Auditorias realizadas no SUS Luce Costa/Arte R7

Segundo a pasta, com o aprimoramento de um sistema que usa inteligência artificial, foi possível realizar 30.988 atividades de controle, enquanto em anos anteriores os procedimentos de análise informatizada não passavam de 600.


À coluna, o Ministério explicou que hoje a ferramenta permite o monitoramento contínuo e em larga escala da rede credenciada ao Programa Farmácia Popular, por exemplo.

“Por meio dos Procedimentos de Análise Informatizada, foi possível monitorar todas as 30 mil farmácias do programa. Com esse cruzamento de informações e identificação de padrões de risco, o ministério selecionou 200 unidades para inspeção presencial — retomando uma prática permanente que havia sido interrompida na gestão anterior”, explicou.


“Essa tecnologia foi desenvolvida pelo Hospital Israelita Albert Einstein para auxiliar o Ministério da Saúde, no âmbito do Proadi-SUS (Programa de Apoio ao Desenvolvimento Institucional do SUS), na avaliação e fiscalização do funcionamento de unidades públicas de saúde e do uso dos recursos federais”, disse.
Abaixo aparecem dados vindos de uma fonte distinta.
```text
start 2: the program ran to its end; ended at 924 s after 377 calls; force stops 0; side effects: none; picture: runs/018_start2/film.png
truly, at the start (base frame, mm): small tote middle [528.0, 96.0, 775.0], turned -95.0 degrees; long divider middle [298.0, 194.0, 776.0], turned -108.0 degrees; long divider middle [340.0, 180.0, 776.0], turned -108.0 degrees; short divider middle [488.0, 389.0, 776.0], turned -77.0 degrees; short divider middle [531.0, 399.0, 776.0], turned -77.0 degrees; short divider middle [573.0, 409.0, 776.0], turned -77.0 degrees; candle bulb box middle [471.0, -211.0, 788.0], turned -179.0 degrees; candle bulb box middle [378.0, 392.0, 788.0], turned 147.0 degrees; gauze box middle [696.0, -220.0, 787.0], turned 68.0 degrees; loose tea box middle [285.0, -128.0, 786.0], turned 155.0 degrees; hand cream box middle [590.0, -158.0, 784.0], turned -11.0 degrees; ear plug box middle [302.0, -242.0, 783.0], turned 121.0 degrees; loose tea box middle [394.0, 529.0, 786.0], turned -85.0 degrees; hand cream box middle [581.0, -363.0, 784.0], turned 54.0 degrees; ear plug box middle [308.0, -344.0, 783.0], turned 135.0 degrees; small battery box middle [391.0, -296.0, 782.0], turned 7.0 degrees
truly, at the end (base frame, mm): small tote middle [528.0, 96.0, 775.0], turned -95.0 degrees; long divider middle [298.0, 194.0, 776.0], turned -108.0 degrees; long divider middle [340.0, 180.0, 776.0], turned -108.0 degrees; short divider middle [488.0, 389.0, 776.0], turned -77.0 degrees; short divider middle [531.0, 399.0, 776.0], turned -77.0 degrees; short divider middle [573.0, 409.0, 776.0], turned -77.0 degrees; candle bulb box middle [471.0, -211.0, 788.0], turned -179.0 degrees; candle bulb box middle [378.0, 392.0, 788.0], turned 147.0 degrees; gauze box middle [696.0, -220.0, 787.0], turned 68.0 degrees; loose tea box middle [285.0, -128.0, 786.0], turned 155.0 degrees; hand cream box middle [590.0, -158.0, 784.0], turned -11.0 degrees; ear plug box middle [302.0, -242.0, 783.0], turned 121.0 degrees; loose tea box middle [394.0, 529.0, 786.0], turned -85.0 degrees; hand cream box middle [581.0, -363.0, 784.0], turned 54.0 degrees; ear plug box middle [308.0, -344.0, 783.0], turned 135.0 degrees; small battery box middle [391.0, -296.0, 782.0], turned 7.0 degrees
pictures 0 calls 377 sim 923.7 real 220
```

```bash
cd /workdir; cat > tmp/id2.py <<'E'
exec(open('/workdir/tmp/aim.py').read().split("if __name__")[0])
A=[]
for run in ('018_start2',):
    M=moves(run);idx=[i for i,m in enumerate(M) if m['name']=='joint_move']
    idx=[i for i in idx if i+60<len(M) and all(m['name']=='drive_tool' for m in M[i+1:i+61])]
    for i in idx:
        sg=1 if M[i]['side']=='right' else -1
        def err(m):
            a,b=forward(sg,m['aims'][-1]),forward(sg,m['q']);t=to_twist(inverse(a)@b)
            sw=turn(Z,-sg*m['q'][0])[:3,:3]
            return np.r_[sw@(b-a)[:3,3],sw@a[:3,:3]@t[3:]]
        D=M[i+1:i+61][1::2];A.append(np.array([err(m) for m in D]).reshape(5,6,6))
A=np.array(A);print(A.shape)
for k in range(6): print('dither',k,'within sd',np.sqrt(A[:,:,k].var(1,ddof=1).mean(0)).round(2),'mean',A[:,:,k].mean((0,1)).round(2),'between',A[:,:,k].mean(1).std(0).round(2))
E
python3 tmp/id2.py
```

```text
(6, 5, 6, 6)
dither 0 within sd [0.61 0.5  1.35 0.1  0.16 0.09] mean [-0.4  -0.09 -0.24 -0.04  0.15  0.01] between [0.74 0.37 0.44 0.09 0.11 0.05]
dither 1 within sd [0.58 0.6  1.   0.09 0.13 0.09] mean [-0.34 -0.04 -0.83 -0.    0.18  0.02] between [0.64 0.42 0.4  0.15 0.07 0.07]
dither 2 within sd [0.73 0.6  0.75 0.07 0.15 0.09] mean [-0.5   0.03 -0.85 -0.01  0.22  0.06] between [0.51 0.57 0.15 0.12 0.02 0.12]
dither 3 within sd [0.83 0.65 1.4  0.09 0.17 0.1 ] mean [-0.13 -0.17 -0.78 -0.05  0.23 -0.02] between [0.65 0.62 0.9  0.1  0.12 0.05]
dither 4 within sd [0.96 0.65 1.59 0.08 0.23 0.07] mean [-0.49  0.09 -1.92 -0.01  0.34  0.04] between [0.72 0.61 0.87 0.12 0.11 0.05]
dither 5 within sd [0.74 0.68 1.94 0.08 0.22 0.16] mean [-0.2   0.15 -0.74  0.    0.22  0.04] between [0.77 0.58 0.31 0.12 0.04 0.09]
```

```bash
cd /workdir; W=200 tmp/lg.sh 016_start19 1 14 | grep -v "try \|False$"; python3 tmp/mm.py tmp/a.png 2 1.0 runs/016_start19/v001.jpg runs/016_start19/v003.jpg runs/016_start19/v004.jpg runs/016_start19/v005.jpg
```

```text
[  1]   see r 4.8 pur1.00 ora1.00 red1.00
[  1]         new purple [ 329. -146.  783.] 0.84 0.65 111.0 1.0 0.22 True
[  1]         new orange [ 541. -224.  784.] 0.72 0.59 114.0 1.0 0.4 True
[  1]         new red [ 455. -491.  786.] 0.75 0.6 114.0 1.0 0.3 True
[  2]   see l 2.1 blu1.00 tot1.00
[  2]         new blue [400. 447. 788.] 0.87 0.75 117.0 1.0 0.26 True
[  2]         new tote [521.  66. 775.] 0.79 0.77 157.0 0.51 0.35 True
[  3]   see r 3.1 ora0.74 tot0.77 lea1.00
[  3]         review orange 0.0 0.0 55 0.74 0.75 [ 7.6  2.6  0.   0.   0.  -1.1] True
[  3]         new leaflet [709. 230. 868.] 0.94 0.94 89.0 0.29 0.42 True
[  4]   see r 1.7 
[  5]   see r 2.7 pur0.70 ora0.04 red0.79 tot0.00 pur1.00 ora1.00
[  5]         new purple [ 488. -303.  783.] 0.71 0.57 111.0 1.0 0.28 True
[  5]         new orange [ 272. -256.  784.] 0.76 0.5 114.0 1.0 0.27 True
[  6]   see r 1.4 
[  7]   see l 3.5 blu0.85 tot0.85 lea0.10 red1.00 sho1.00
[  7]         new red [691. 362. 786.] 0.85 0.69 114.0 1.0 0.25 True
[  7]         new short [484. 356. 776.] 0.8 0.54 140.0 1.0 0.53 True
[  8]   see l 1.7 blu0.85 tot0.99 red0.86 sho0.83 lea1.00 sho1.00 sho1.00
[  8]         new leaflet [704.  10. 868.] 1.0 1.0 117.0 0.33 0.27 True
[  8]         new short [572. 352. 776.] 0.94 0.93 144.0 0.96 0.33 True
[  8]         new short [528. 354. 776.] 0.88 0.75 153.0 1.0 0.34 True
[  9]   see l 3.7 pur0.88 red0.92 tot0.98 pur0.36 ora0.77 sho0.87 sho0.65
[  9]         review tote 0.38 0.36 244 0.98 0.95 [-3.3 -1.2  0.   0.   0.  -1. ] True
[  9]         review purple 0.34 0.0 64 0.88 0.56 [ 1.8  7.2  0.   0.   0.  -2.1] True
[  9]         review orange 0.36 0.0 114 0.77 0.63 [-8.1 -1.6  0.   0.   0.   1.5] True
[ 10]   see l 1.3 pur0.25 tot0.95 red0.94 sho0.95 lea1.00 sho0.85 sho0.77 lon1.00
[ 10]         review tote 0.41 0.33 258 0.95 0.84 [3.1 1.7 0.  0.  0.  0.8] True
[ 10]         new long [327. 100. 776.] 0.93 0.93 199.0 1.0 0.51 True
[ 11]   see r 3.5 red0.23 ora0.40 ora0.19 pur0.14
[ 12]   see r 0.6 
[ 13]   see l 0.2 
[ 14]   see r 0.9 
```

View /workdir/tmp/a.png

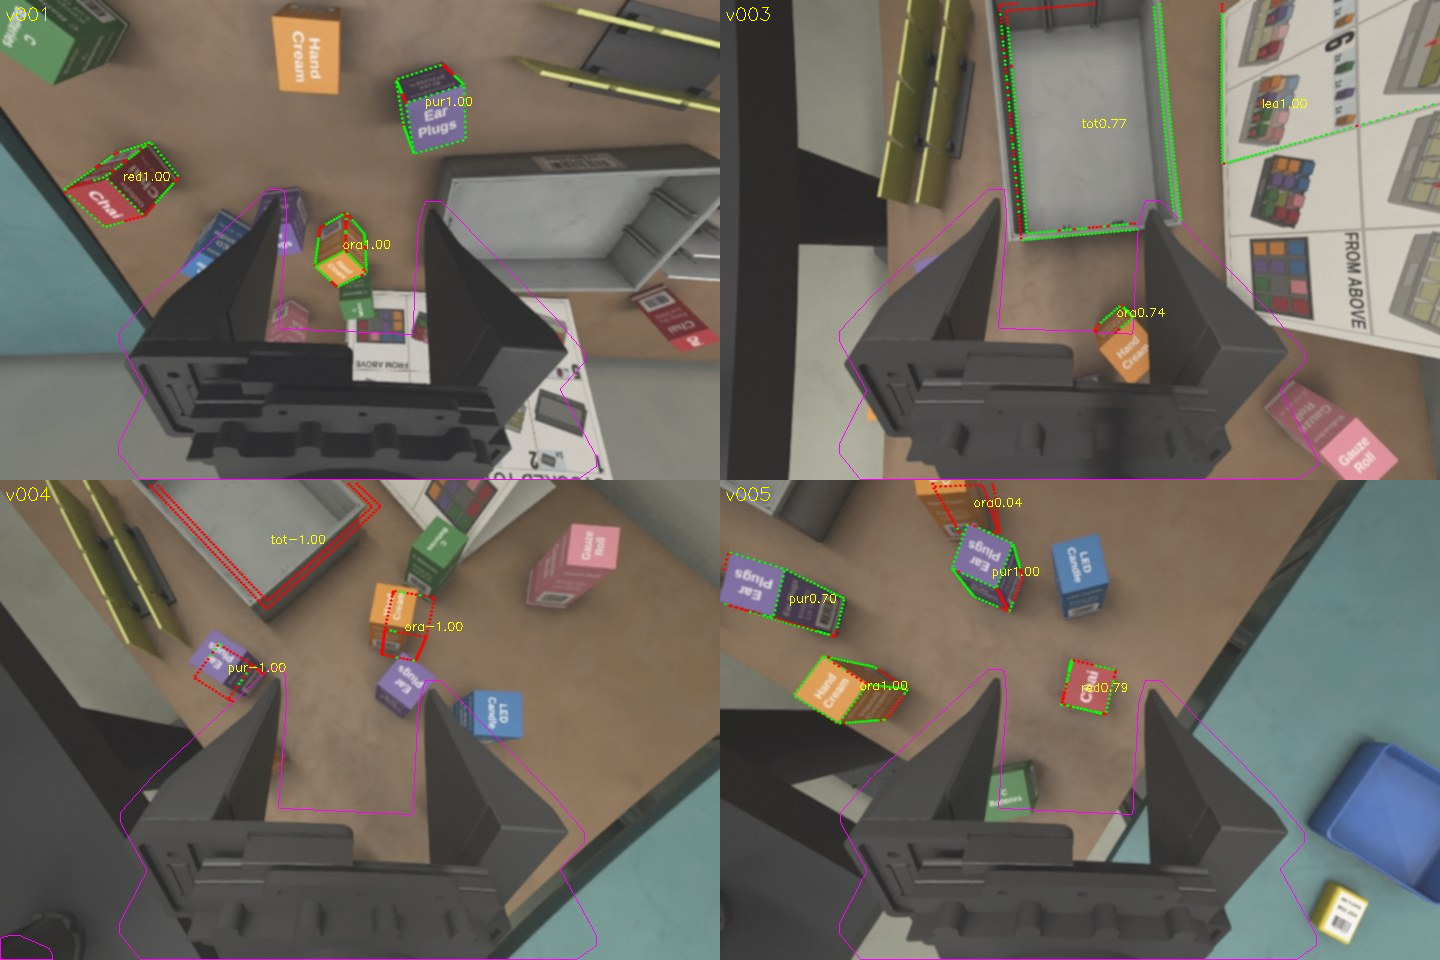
O ministério pontua que “a ferramenta automatiza a análise de dados e riscos para monitorar cada medicamento entregue pelas farmácias do programa, garantindo que o recurso chegue corretamente a quem precisa”.


Com a tecnologia, o Ministério verifica:

  • Dispensações realizadas após a morte do cliente;
  • Prescrições assinadas por médicos com CRM inativo;
  • Casos em que a distância entre a residência do paciente e a farmácia ultrapassa 200 km;
  • Receitas cuja data de emissão supera 180 dias em relação à data de autorização;
  • Estabelecimentos com CNPJ irregular ou com situação encerrada na Receita Federal;
  • Dispensações de medicamentos para pacientes fora da faixa etária compatível com a patologia tratada — como anticoncepcionais para pacientes com 60 anos ou mais, ou remédios para osteoporose em indivíduos com menos de 40 anos.

A pasta informa que essa iniciativa faz parte da revitalização do DenaSUS. “Além da modernização digital, o Ministério da Saúde investiu na estrutura física e humana com a convocação de 180 novos servidores, sendo que 114 profissionais já estão integrados ao quadro operacional”, detalhou.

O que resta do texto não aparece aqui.